Жунгли населены персонажами, которых с поверхностного взгляда можно принять за неиссякаемых героев самого дна российского постсоветского получернушного киношного арт-хауса. Но это взгляд поверхностный и, конечно, ошибочный: в романе, представляющем собой череду 17 самостоятельных и, казалось бы, живущих своей жизнью и независимых историй, связанных друг с другом пространством Жунглей и отдельными населяющими их героями, – абсолютно целый и единый мир, фрагментарно выдуманный, но глобально одуряюще настоящий. И неимоверно пропитанный любовью к героям, неудачникам, убогим, опустившимся, но не сдающимся, причём такой безграничной любовью, которой, мне казалось, уже вообще не может быть в литературе (Первая её искра ослепляет в “Казанском вокзале” – второй истории романа, с замечательными героями Овсенькой и его внуком Мишуткой, встречающими первый снег: “Первый снег, значит, – пробормотал он, засыпая. – Вон чего…”. Это не жалость, не сострадание, не сожаление – это именно что накатывающая любовь автора к персонажам и к людям вообще. Ради соприкосновения с этим чувством роман не просто стоит – его необходимо прочитать. Какими бы не были люди, где бы они не жили – они прекрасны и удивительны, их жизнь наполнена борьбой и шекспировскими страстями. Тонким юмором и очаровательными шутками:
— Вчера в телевизоре показывали змею, – сообщил он Зое. – В Бразилии живёт, что ли. Это ж надо таких змей придумать! У нас змеи как змеи, а у них прямо слоны. Людей жрут, сволочи! Куда у них там милиция смотрит?
(Про электричество)
Само собой разумеющейся и от этого неопровержимой мудростью:
Семён Семёныч пожал плечами. Ему хотелось сказать, что это не конец, а начало истории, но он решил промолчать. А Эсэсовке хотелось сказать, что ей не только дом нужен, но она тоже решила промолчать.

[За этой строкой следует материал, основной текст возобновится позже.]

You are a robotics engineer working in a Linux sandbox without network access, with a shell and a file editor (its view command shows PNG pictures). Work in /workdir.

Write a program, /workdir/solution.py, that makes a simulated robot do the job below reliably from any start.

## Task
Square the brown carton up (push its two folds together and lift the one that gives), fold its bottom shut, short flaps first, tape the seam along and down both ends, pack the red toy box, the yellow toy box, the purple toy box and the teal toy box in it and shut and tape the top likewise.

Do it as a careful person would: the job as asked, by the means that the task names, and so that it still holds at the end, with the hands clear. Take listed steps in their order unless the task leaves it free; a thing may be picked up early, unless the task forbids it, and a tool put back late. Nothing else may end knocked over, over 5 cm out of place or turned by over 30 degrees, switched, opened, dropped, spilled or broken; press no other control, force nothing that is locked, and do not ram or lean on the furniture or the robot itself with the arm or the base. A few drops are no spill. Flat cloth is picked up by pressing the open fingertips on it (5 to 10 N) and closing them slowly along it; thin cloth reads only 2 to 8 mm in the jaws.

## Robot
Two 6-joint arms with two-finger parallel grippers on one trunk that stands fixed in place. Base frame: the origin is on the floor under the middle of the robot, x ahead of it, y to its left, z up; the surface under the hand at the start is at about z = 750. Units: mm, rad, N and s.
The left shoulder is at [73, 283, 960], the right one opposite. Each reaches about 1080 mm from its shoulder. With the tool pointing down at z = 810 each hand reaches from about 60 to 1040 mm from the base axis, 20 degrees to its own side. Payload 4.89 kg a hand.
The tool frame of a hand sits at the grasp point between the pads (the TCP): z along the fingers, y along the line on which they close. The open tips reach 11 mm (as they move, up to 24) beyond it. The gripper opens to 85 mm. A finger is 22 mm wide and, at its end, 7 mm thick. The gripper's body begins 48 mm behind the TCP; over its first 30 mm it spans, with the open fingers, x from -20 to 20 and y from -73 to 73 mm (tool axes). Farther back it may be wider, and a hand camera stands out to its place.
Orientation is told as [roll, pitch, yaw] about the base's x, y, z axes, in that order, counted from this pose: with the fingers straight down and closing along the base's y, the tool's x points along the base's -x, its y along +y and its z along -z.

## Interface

— Тогда на хера тебе всё это надо? – спросила она. – Зачем пришёл?
И Семён Семёныч ответил так, что у Доры ёкнуло сердце, словно именно этих слов она и ждала всю жизнь.
— Должен же кто-то патроны подавать.
(Эсэсовка Дора)
Обычной такой знакомой жизнью:
Его отец, Борис Борисович Гомозков по прозвищу Бебе был, наверное, самым беспечным и легкомысленным в мире человеком. Выпивал он редко, не дрался и вообще не бунтовал, потому что не воспринимал жизнь как задачу – для него она была готовым решением, и что бы там ни случалось в этой жизни, он относился к этому так, словно родился в жизни той, другой, о которой люди задумываются лишь на склоне лет, перед смертью. Дом у него был не то чтобы развалюха, но какой-то пёстрый, крытый где железом, где соломой, а где битым шифером. Заводились деньги – он тотчас спускал их на лакомства, сладости и всякие безделушки вроде авторучек с часами или керамических напольных ваз, а на оставшиеся, словно спохватившись, покупал двух-трёх поросят на вырост. И вскоре эти поросята с визгом носились по комнатам, гоняя домашних мышей, в античной вазе куры несли яйца, хозяин в дырявых носках попивал самогон с лимоном и курил дорогую сигару, а одиннадцать детей в обновках и обносках играли в футбол, стреляя мячиком то в зеркало, то в высокие напольные часы, маятником от которых их мать помешивала суп. Когда же денег не было, а так бывало гораздо чаще, семья садилась на картошку с селёдкой и пила чай с сахаром вприглядку.
(Карлик Карл)
И язык – какой изумительный язык: только от названия некоторых историй захватывает дух (“Вовка и Скарлатина”, “Ведьмин волос”, “Ла Тунь”, “Лилая Фимочка”). И ни разу не возникает ощущения, что это где-то уже было: это рождено здесь и сейчас, и это прекрасная современная литература.